Compositionally, my mod is a very definite improvement - but does it also look sharper?

A couple of general thoughts, as well - a flat-on, full frontal portrait is not usually the most flattering angle. And while throwing the background out of focus is always a good ploy for a portrait, finding a dark and plain background is often a worthwhile second measure...
mrswoolybill Plus
14 2.4k 2290 United Kingdom
6 May 2018 8:15AM
So far as focusing is concerned you've nailed it. But I sense that your model was well aware that you were concentrating like fury on getting the technique right, telling her to hold her pose absolutely stock still, and that tension is apparent in her face.

For this to work as a portrait there needs to be a greater sense of communication, and she seems to be just avoiding our gaze. That is far more disconcerting for the viewer than posing looking out of the frame.

As the next stage, engage with your model, get a conversation going between her and the lens. If you pose her seated, and move down to her eye-level, she may relax more easily.
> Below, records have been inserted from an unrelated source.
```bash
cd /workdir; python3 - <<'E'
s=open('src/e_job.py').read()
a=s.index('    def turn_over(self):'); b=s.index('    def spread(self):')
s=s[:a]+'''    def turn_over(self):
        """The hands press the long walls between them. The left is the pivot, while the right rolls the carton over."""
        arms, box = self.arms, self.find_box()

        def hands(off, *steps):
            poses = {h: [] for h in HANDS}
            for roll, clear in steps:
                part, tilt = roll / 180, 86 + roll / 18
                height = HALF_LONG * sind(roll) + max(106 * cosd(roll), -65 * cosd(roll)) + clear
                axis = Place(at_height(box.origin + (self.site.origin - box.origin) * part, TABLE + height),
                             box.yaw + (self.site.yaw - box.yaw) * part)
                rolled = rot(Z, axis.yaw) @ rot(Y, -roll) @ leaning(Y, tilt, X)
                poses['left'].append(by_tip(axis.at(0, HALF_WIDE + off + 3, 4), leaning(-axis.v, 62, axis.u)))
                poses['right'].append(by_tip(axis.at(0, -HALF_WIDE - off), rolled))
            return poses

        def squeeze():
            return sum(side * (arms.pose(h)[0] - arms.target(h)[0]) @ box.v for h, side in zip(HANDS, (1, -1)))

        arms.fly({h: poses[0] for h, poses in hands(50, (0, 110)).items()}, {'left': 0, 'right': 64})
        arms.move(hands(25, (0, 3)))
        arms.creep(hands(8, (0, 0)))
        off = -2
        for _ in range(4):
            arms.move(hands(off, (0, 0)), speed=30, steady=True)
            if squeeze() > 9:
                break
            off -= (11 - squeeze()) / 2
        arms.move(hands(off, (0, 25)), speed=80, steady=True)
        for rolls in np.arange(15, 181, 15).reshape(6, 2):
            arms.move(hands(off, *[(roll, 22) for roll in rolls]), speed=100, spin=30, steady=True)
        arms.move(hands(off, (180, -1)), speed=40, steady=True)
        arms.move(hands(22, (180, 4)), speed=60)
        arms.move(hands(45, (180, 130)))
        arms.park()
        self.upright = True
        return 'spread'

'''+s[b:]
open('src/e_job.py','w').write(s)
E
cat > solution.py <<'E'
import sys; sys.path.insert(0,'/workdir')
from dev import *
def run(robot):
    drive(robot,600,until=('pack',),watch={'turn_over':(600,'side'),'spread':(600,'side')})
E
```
That way the viewer will feel involved and interested.

That does need a fast shutter speed - as was used here.
dark_lord Plus
16 2.7k 709 England
6 May 2018 8:57PM
Focus looks fine, and your technique is ound. John makes a good point though, if there's movement of yourself or the subject after achieving focus then it's likely to go pear shaped.

The first thing that struck me however, was the background. out of focus it may be but it's a big distraction fom the subject.
I know it's yet another thing to consider but it has enormous capability to make or break a shot, whatever the subject matter.